Correlation Between Main Street and Oxford Square
Can any of the company-specific risk be diversified away by investing in both Main Street and Oxford Square at the same time? Although using a correlation coefficient on its own may not help to predict future stock returns, this module helps to understand the diversifiable risk of combining Main Street and Oxford Square into the same portfolio, which is an essential part of the fundamental portfolio management process.
By analyzing existing cross correlation between Main Street Capital and Oxford Square Capital, you can compare the effects of market volatilities on Main Street and Oxford Square and check how they will diversify away market risk if combined in the same portfolio for a given time horizon. You can also utilize pair trading strategies of matching a long position in Main Street with a short position of Oxford Square. Check out your portfolio center. Please also check ongoing floating volatility patterns of Main Street and Oxford Square.
Diversification Opportunities for Main Street and Oxford Square
0.43 | Correlation Coefficient |
Very weak diversification
The 3 months correlation between Main and Oxford is 0.43. Overlapping area represents the amount of risk that can be diversified away by holding Main Street Capital and Oxford Square Capital in the same portfolio, assuming nothing else is changed. The correlation between historical prices or returns on Oxford Square Capital and Main Street is a relative statistical measure of the degree to which these equity instruments tend to move together. The correlation coefficient measures the extent to which returns on Main Street Capital are associated (or correlated) with Oxford Square. Values of the correlation coefficient range from -1 to +1, where.
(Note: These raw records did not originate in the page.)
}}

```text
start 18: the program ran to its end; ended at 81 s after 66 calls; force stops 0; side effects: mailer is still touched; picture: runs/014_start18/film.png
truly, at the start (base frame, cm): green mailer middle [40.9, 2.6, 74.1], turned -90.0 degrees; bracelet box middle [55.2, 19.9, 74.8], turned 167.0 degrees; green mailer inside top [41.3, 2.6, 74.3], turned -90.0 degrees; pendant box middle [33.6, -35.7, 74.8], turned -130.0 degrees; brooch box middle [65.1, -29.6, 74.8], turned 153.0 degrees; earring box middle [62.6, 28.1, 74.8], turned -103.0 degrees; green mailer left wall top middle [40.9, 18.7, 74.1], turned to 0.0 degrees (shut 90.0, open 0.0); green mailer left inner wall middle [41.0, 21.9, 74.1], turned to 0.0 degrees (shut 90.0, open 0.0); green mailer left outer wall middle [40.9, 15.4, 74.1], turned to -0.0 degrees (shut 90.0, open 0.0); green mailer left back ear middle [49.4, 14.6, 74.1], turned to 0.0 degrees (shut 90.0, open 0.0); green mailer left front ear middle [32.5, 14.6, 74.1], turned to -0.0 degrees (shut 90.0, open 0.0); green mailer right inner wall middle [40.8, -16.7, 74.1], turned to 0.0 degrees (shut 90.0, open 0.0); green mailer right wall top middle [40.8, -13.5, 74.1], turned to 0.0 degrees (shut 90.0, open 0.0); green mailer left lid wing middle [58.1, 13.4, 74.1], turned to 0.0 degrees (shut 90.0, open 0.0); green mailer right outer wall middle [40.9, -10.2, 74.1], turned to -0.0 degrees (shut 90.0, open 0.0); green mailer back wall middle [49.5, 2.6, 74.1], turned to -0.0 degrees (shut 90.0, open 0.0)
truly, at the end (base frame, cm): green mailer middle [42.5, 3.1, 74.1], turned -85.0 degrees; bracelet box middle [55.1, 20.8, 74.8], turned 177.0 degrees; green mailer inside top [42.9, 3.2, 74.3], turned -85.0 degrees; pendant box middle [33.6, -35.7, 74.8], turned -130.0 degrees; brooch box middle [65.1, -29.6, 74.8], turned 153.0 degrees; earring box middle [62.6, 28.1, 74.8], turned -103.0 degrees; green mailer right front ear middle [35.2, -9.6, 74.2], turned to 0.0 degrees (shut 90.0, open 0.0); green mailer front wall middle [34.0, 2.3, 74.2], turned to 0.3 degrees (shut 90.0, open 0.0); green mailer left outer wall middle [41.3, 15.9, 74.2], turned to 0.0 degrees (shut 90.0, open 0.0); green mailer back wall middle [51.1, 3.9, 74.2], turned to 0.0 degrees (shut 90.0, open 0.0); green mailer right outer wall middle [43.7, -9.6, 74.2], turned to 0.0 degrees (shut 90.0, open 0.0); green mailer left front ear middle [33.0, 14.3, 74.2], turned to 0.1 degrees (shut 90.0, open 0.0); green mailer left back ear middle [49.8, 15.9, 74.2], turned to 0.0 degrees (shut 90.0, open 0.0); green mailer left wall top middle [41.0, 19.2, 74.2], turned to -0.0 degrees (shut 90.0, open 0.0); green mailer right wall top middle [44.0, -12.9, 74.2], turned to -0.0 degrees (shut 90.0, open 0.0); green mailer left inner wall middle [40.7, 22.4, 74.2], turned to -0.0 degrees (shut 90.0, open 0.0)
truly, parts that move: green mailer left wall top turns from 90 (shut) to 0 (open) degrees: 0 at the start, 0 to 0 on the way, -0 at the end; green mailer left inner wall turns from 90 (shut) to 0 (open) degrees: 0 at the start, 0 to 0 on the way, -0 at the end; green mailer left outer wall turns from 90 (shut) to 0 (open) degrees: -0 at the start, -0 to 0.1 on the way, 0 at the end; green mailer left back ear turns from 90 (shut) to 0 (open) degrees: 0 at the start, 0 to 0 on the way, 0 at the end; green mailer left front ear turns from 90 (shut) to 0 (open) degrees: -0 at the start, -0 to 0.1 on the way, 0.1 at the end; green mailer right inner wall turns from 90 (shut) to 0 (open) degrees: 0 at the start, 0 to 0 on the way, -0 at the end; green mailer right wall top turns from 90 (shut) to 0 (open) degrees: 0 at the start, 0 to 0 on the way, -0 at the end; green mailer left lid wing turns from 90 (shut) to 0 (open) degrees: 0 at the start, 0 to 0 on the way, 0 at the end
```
The correlation of zero (0) is possible when the price movement of Oxford Square Capital has no effect on the direction of Main Street i.e., Main Street and Oxford Square go up and down completely randomly.
Pair Corralation between Main Street and Oxford Square
Given the investment horizon of 90 days Main Street is expected to generate 5.26 times less return on investment than Oxford Square. In addition to that, Main Street is 1.21 times more volatile than Oxford Square Capital. It trades about 0.02 of its total potential returns per unit of risk. Oxford Square Capital is currently generating about 0.12 per unit of volatility. If you would invest 237.00 in Oxford Square Capital on December 27, 2024 and sell it today you would earn a total of 20.00 from holding Oxford Square Capital or generate 8.44% return on investment over 90 days.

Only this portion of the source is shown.